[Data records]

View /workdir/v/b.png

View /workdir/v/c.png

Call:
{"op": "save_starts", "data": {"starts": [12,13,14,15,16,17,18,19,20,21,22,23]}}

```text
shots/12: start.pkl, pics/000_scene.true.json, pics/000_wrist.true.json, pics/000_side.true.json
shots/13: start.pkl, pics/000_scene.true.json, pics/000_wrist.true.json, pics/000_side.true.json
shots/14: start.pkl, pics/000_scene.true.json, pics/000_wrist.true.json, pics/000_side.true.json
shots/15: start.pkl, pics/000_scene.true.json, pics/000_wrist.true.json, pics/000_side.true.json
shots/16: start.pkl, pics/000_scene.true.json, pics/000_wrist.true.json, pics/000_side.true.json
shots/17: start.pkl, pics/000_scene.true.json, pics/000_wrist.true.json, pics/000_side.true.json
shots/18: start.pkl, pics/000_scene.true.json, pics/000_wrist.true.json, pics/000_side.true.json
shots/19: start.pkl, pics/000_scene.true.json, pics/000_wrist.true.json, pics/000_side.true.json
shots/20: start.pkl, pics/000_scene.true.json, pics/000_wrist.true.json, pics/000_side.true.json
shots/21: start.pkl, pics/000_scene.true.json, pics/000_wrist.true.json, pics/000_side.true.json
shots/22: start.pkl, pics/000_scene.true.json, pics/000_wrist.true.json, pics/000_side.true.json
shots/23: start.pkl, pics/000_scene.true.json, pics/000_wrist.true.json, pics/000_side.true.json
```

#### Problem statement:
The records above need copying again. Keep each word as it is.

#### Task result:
View /workdir/v/b.png

View /workdir/v/c.png

Call:
{"op": "save_starts", "data": {"starts": [12,13,14,15,16,17,18,19,20,21,22,23]}}

```text
shots/12: start.pkl, pics/000_scene.true.json, pics/000_wrist.true.json, pics/000_side.true.json
shots/13: start.pkl, pics/000_scene.true.json, pics/000_wrist.true.json, pics/000_side.true.json
shots/14: start.pkl, pics/000_scene.true.json, pics/000_wrist.true.json, pics/000_side.true.json
shots/15: start.pkl, pics/000_scene.true.json, pics/000_wrist.true.json, pics/000_side.true.json
shots/16: start.pkl, pics/000_scene.true.json, pics/000_wrist.true.json, pics/000_side.true.json
shots/17: start.pkl, pics/000_scene.true.json, pics/000_wrist.true.json, pics/000_side.true.json
shots/18: start.pkl, pics/000_scene.true.json, pics/000_wrist.true.json, pics/000_side.true.json
shots/19: start.pkl, pics/000_scene.true.json, pics/000_wrist.true.json, pics/000_side.true.json
shots/20: start.pkl, pics/000_scene.true.json, pics/000_wrist.true.json, pics/000_side.true.json
shots/21: start.pkl, pics/000_scene.true.json, pics/000_wrist.true.json, pics/000_side.true.json
shots/22: start.pkl, pics/000_scene.true.json, pics/000_wrist.true.json, pics/000_side.true.json
shots/23: start.pkl, pics/000_scene.true.json, pics/000_wrist.true.json, pics/000_side.true.json
```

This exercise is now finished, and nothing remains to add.